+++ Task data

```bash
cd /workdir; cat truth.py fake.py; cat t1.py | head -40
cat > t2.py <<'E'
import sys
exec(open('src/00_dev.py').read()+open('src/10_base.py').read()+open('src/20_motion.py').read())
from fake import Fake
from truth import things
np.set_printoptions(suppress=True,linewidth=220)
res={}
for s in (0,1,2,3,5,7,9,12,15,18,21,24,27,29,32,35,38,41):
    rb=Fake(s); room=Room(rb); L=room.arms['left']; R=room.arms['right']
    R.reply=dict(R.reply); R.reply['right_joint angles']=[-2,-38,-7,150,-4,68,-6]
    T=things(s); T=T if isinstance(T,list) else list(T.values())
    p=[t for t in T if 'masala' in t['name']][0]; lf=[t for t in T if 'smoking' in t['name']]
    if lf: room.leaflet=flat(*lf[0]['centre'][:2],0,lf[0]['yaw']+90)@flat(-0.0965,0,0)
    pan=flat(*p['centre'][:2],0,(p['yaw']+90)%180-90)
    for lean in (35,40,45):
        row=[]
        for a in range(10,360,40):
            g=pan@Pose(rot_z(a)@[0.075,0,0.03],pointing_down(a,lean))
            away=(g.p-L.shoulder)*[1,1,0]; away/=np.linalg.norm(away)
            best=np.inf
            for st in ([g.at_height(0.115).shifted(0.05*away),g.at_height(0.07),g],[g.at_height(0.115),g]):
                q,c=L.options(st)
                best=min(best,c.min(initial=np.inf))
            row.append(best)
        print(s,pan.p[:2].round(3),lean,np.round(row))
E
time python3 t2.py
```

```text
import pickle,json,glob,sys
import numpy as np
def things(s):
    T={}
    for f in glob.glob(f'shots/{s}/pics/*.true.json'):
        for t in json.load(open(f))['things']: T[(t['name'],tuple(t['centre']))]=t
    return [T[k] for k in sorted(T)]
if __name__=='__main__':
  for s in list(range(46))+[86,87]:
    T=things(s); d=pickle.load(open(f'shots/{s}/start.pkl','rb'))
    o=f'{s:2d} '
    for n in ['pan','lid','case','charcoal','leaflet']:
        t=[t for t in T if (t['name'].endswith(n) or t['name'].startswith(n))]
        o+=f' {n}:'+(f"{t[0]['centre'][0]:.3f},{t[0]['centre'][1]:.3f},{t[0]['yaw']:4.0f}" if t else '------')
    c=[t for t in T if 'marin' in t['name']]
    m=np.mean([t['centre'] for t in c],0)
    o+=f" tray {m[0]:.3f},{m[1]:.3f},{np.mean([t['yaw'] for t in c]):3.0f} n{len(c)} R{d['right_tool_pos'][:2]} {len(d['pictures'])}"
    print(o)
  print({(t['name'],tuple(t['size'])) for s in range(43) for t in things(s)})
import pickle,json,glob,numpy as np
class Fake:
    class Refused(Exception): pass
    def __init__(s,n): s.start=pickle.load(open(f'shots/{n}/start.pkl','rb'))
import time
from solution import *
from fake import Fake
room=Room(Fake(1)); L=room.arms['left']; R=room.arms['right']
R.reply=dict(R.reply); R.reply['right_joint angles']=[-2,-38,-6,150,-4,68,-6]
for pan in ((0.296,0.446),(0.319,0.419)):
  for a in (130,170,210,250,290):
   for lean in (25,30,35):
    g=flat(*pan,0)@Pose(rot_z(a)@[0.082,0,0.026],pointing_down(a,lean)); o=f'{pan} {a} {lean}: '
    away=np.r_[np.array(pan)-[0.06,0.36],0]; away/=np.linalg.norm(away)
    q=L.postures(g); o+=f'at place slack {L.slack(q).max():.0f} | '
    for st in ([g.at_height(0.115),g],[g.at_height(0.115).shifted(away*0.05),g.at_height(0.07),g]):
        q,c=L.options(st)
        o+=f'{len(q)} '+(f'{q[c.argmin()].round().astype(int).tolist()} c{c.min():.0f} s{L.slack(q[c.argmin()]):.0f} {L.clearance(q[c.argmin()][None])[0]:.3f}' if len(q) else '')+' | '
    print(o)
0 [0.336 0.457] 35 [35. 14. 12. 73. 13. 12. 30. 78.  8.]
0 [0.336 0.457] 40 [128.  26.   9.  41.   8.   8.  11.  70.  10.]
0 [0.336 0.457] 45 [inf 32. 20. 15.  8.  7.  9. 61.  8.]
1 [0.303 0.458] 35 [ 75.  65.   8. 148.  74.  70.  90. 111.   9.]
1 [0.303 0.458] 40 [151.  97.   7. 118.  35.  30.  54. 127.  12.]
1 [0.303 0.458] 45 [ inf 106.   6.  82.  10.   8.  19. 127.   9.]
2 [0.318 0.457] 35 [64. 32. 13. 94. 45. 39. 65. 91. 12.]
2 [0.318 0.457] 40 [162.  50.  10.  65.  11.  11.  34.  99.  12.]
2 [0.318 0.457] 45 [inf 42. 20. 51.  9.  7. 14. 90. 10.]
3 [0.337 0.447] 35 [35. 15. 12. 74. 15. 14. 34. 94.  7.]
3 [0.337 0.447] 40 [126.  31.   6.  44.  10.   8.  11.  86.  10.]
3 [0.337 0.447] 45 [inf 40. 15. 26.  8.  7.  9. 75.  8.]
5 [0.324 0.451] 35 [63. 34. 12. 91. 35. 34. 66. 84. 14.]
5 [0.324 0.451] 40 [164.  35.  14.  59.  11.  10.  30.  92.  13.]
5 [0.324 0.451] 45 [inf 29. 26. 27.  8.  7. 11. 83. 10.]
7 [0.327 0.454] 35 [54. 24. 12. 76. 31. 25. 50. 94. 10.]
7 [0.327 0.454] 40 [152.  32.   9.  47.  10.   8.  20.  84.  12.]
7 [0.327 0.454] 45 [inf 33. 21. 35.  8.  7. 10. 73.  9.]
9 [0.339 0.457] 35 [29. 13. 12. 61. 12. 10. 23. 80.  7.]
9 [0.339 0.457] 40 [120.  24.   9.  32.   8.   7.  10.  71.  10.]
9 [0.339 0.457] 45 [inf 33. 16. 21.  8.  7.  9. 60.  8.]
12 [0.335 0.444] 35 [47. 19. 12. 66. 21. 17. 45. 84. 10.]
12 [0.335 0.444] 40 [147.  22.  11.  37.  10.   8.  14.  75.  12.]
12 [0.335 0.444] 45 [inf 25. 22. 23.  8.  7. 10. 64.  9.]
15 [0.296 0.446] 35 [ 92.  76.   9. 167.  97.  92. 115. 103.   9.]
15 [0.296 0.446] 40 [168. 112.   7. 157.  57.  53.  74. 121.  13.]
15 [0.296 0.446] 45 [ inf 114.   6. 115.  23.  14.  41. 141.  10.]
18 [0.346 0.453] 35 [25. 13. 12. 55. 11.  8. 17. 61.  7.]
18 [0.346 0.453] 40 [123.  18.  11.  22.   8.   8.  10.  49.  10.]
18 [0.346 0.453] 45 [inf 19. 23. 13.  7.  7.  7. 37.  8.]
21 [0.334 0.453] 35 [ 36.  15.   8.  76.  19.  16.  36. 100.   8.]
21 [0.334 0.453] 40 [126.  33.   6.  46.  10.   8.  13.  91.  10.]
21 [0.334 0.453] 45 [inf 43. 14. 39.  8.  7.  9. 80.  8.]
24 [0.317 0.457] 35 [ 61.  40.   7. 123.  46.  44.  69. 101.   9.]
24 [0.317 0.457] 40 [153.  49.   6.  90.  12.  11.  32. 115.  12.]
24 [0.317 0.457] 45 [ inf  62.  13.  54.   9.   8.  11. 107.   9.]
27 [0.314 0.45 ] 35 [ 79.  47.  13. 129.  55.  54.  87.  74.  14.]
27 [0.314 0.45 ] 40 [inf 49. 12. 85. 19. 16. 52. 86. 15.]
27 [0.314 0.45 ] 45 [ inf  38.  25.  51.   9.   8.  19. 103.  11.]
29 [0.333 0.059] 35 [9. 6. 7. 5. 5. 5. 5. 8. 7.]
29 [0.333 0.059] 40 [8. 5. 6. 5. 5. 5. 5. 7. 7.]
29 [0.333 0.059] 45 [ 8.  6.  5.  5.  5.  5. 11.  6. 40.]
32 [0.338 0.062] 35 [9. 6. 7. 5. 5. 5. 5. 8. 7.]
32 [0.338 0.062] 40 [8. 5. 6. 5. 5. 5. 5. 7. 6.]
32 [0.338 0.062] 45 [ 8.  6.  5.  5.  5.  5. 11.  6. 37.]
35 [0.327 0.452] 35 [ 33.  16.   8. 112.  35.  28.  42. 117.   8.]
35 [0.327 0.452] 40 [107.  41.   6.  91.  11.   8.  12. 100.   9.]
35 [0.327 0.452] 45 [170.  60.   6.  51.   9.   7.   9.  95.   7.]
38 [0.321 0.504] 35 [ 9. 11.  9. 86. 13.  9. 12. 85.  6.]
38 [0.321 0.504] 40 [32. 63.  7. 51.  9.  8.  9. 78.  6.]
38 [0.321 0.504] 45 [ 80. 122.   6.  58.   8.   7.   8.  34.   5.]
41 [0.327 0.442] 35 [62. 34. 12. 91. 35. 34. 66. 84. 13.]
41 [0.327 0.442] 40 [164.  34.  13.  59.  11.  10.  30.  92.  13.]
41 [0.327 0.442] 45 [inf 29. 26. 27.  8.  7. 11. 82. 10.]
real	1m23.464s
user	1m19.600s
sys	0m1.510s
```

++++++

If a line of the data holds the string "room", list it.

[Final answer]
    rb=Fake(s); room=Room(rb); L=room.arms['left']; R=room.arms['right']
    if lf: room.leaflet=flat(*lf[0]['centre'][:2],0,lf[0]['yaw']+90)@flat(-0.0965,0,0)
room=Room(Fake(1)); L=room.arms['left']; R=room.arms['right']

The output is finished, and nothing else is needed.